[FM Discuss] wikimania presentation

Andy Oram andyo at oreilly.com
Tue Aug 25 18:41:53 PDT 2009


Good luck, Adam. The notes are wonderful, and much too much already, I'm sure. I bet you'd need half a day to explain it (unless the audience is already super-sophisticated.

Nonetheless, I can't resist offering some more.

--------------------------------------------------

  * THE Author
  * THE Publisher
  * Copyright

AO: Something doesn't look right, does it? One of those doesn't
fit. Why focus on copyright when it's just a legal vehicle for so many
deeper concepts, such as distribution and the relationship to the
public?

One way to improve your triad, I think, is to substitute "THE Public"
or "THE Readers" for "Copyright." Another approach is to substitute
"Means of distribution" and mention that copyright is subsumed under
that. Either change will lead you in interesting directions.

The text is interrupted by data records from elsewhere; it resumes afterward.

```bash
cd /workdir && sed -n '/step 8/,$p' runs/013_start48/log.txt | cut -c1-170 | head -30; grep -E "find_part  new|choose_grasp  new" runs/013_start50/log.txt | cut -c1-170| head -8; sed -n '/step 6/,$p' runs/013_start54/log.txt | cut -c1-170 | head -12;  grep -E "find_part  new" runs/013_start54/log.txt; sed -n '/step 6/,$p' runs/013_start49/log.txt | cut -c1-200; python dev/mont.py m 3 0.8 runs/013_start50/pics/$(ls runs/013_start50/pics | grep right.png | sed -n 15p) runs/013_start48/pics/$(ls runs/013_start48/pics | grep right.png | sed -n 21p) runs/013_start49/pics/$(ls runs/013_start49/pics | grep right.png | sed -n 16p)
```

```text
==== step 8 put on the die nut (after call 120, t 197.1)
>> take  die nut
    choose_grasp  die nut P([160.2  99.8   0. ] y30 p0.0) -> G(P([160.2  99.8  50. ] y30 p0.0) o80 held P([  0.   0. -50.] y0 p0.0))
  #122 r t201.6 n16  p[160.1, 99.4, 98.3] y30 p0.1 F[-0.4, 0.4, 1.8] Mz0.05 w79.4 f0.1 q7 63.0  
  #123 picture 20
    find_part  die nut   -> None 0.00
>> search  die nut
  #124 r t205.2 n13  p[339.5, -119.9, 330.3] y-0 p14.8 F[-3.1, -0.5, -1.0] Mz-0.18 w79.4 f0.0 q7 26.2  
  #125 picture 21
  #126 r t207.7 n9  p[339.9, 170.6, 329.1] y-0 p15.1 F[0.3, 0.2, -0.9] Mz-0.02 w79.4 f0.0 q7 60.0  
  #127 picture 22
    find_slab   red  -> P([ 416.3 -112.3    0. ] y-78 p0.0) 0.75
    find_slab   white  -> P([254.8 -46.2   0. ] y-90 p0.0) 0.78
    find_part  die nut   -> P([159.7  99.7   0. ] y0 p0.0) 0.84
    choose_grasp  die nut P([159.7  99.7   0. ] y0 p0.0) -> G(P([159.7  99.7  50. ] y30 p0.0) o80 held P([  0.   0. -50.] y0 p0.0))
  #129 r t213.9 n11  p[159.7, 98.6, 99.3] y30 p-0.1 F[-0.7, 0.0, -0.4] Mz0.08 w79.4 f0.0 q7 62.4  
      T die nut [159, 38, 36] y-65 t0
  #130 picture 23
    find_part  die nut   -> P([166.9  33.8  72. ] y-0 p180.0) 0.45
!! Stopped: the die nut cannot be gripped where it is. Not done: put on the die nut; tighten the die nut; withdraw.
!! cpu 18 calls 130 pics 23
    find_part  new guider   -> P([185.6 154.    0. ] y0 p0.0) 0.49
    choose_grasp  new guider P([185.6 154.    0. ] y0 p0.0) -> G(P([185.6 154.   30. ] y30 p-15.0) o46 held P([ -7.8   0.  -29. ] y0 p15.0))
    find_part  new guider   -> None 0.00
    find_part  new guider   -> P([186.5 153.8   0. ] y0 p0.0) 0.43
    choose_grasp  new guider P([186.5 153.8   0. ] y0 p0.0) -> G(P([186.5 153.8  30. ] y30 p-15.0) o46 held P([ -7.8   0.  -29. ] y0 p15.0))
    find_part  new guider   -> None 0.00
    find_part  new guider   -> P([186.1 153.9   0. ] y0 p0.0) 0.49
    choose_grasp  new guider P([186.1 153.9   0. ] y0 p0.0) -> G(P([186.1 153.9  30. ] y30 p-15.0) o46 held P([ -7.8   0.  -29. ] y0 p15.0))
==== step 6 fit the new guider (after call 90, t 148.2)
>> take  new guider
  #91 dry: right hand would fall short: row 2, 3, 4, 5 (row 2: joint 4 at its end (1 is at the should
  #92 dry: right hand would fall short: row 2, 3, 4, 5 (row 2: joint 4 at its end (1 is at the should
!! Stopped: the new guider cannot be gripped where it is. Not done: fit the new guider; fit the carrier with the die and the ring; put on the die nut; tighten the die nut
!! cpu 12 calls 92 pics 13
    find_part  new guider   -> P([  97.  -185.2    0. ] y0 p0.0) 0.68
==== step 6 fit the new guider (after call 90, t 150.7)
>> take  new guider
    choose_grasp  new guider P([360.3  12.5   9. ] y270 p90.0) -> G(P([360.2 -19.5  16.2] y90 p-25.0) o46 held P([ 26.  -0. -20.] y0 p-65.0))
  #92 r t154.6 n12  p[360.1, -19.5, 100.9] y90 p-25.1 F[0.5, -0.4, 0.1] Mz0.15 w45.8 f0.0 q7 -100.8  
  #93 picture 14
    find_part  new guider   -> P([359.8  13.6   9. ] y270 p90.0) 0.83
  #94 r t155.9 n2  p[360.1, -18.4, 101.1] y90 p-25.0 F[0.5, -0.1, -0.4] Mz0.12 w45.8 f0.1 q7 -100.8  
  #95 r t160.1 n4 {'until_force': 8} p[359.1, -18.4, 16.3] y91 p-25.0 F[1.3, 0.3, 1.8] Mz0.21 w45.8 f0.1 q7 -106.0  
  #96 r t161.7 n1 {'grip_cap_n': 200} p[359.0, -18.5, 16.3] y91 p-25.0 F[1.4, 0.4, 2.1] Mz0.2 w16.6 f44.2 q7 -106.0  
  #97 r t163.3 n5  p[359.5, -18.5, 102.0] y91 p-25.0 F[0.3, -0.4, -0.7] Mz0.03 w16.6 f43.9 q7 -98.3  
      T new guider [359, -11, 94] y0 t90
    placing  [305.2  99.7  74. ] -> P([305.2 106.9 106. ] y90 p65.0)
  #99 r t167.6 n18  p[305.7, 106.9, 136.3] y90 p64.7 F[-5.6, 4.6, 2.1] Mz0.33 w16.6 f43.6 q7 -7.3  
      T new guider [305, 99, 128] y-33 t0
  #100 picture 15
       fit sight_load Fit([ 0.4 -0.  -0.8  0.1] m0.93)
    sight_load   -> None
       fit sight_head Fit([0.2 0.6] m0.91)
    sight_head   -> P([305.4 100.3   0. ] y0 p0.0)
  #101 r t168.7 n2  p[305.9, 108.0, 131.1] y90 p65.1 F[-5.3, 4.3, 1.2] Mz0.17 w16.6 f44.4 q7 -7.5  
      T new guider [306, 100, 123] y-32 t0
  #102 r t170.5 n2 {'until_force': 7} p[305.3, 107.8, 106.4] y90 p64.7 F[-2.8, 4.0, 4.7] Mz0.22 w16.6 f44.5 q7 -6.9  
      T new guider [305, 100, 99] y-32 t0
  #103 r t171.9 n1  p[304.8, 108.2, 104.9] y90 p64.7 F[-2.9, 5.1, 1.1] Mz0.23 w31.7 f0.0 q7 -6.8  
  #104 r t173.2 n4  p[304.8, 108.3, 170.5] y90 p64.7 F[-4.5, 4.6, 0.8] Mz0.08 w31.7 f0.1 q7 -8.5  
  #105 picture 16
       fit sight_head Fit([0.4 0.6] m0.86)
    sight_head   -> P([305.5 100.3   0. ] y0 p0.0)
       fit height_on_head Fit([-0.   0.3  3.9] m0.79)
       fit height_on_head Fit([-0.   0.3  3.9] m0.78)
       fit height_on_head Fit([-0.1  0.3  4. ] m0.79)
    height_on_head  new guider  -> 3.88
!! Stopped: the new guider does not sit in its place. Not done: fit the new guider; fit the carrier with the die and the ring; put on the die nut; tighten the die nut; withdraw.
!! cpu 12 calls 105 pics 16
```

The public (or readers) are a critical factor not just because they
buy (or click on ads) but because they endorse the publication by
talking it up and making the publications they like central to their
culture. (Example: O'Reilly's Camel book.)

Can the public (or readers) be a barrier? Sure, if they aren't willing
to pay or somehow support the other two parties.

--------------------------------------------------

  # the Ubuntu Handbook published under a cc license by McGraw Hill with a
  '(c) - all rights reserved' notice right next to the 'CC-SA-BY' notice

AO: Yes, it looks absurd. Actually, it's rational. The content is
free, but the layout is controlled. Reprinting the text as another
book is legal. Photocopying the McGraw Hill book and redistributing it
is not. But still, the example is good to show the weird platypus-like
condition the publishing industry is passing through.

--------------------------------------------------

  slide 5

AO: I strongly urge you to add another item under this: shared
responsibility. Readers are no longer merely consumers. It's up to
them to correct, edit, challenge, update, and add to the publications.
That's what FLOSS Manuals is all about. You also need to say this to
support your claim under slide 6 that "cult of the Author dissipates."

--------------------------------------------------

  //What is an Open Publisher?//

AO: Does the publisher also motivate people to write? Conventional
publishers do, and sometimes FLOSS Manuals does too.